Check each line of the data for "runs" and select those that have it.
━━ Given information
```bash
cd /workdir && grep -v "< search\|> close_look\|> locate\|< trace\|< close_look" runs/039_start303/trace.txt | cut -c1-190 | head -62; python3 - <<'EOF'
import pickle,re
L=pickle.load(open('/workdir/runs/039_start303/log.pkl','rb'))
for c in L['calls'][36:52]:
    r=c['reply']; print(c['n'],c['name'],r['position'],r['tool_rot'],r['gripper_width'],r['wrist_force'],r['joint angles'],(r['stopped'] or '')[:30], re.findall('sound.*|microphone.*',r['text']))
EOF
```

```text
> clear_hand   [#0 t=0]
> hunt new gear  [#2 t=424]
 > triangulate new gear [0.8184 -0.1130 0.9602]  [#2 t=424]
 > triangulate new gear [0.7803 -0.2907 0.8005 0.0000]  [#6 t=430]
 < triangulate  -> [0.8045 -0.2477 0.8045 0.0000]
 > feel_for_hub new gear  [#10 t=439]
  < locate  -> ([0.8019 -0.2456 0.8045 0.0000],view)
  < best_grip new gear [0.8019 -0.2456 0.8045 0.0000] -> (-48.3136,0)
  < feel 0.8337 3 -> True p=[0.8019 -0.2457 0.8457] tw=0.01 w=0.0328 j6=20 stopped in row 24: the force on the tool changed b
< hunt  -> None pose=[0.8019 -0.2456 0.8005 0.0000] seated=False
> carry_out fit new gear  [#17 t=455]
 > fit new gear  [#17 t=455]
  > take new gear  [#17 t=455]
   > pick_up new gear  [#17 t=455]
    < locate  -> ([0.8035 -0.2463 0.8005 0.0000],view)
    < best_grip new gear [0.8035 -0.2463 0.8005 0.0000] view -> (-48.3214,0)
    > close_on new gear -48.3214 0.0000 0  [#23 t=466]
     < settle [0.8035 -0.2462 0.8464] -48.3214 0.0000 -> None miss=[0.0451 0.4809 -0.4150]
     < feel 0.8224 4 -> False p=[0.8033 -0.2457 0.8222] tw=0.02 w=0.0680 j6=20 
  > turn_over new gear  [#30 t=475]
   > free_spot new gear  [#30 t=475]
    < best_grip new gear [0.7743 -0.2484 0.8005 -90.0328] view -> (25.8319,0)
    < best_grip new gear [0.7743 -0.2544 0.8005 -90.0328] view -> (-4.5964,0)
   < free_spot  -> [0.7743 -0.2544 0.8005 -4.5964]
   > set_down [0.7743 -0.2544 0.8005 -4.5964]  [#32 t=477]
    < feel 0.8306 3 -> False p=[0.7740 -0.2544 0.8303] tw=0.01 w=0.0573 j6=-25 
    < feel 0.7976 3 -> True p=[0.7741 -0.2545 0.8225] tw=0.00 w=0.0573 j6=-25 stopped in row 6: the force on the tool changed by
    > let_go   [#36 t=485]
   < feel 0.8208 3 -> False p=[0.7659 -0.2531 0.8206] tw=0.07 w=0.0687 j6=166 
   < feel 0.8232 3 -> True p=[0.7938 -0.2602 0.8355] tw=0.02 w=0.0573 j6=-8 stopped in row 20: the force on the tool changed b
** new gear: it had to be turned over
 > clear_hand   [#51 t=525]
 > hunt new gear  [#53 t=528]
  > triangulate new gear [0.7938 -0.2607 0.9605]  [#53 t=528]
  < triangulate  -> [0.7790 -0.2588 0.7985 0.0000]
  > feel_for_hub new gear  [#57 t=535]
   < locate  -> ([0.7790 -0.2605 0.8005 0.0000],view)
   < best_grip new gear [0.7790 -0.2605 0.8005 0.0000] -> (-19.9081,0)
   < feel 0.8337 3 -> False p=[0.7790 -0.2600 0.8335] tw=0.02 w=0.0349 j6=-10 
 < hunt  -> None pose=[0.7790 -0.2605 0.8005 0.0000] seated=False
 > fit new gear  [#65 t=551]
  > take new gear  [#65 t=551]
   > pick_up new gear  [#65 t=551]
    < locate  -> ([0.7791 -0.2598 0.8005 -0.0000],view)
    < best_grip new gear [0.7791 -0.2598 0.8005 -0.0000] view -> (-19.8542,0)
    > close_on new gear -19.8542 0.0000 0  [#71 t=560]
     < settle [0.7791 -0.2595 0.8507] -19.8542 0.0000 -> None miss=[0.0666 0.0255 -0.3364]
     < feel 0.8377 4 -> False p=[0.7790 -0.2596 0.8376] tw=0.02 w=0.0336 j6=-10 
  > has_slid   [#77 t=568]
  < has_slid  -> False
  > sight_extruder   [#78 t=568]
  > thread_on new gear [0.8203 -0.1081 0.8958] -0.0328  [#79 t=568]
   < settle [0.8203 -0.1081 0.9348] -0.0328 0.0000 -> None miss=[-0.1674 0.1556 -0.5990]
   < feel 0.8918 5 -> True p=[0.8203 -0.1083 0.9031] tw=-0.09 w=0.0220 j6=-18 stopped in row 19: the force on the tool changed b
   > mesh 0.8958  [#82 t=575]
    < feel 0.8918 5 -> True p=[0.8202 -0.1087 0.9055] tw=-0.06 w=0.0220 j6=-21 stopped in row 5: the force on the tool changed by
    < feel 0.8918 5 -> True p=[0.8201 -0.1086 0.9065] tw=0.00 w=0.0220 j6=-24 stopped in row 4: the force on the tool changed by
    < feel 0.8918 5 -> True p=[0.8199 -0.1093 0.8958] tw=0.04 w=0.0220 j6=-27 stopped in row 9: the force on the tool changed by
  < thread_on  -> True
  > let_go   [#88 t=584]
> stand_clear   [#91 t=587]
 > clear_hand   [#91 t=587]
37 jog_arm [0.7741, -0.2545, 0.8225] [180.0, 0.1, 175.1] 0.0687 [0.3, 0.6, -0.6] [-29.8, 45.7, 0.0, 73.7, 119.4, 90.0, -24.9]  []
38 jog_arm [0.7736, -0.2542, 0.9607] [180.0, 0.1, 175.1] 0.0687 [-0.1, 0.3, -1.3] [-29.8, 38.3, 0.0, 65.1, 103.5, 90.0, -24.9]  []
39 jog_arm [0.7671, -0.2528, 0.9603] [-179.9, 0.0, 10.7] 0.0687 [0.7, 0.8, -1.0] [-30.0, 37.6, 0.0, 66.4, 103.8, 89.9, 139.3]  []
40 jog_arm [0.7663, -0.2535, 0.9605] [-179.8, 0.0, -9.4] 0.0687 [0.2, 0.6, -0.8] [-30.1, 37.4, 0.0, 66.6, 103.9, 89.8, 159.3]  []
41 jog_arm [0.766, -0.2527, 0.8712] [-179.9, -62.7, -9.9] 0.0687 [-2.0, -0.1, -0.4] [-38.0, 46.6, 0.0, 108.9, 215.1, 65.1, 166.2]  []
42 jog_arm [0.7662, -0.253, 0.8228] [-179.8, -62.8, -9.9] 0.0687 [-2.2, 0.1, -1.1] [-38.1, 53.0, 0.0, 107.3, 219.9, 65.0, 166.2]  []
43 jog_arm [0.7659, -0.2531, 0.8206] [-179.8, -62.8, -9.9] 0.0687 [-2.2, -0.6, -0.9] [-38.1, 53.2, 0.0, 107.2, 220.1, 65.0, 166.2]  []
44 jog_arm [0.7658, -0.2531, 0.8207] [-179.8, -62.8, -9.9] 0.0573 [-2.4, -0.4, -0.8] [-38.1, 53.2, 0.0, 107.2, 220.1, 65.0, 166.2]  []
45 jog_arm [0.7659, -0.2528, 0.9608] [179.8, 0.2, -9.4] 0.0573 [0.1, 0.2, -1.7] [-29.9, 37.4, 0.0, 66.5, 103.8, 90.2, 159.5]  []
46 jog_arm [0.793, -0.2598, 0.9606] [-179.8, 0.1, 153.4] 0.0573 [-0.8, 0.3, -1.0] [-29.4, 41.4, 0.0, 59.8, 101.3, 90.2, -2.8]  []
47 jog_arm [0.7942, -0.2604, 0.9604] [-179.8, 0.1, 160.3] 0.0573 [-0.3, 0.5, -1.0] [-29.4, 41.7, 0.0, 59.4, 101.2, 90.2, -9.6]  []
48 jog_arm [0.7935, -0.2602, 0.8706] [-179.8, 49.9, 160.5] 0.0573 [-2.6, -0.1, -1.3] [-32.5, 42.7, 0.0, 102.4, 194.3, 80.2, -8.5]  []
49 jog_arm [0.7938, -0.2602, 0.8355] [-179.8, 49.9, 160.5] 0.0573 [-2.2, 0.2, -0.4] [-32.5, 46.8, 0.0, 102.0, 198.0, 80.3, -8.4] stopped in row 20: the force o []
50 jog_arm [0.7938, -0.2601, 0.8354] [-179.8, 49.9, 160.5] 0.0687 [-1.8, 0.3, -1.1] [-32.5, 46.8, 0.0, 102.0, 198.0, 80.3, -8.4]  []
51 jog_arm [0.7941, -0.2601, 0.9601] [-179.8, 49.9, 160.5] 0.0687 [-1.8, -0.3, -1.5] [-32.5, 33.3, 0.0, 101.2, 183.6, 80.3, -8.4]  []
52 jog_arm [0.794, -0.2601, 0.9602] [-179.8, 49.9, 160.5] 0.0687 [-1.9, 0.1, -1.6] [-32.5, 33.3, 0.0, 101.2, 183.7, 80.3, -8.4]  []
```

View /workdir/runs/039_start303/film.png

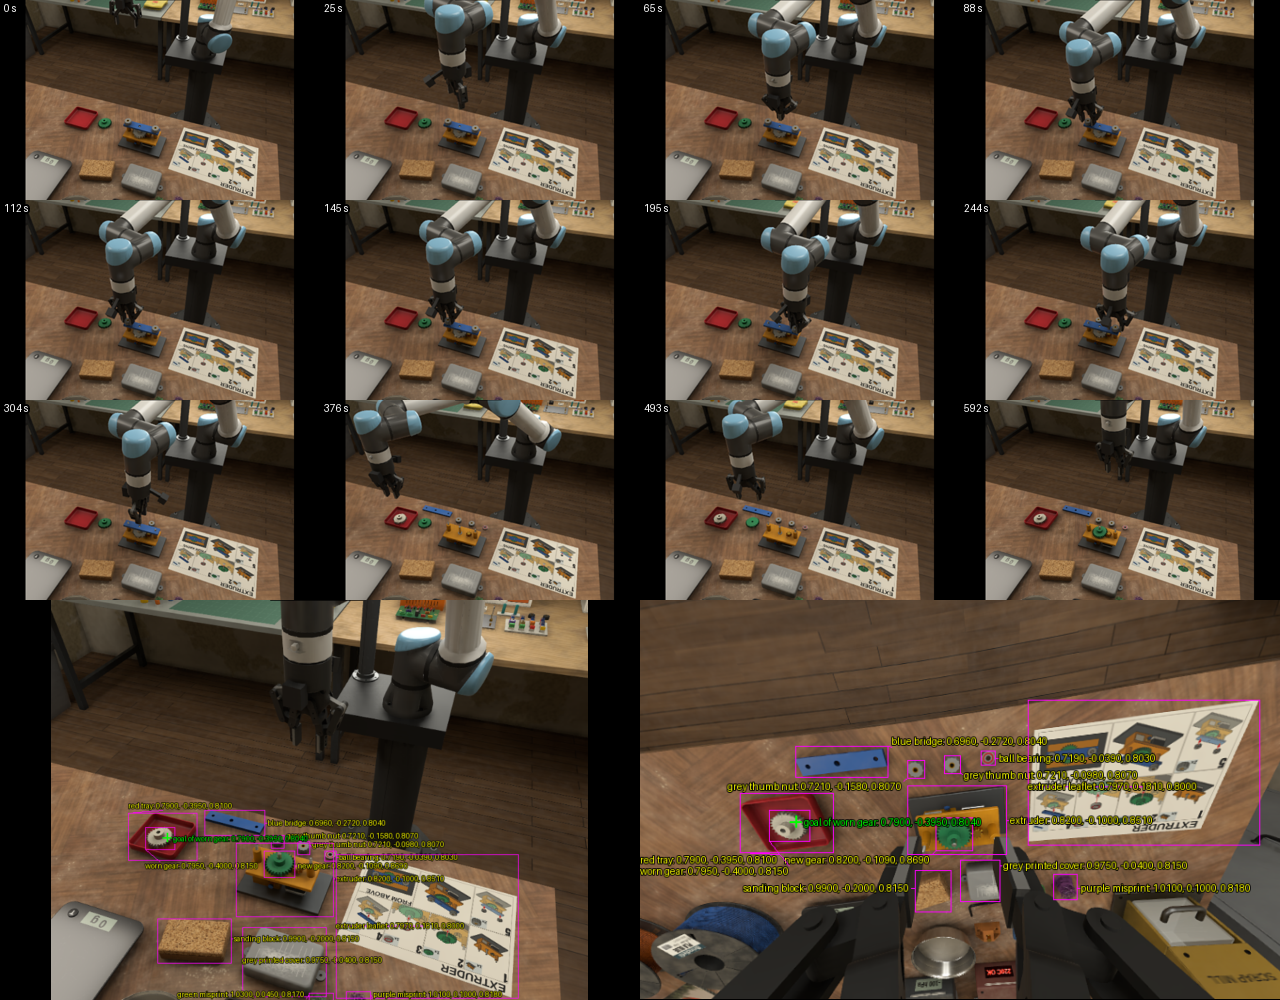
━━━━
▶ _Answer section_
cd /workdir && grep -v "< search\|> close_look\|> locate\|< trace\|< close_look" runs/039_start303/trace.txt | cut -c1-190 | head -62; python3 - <<'EOF'
L=pickle.load(open('/workdir/runs/039_start303/log.pkl','rb'))
View /workdir/runs/039_start303/film.png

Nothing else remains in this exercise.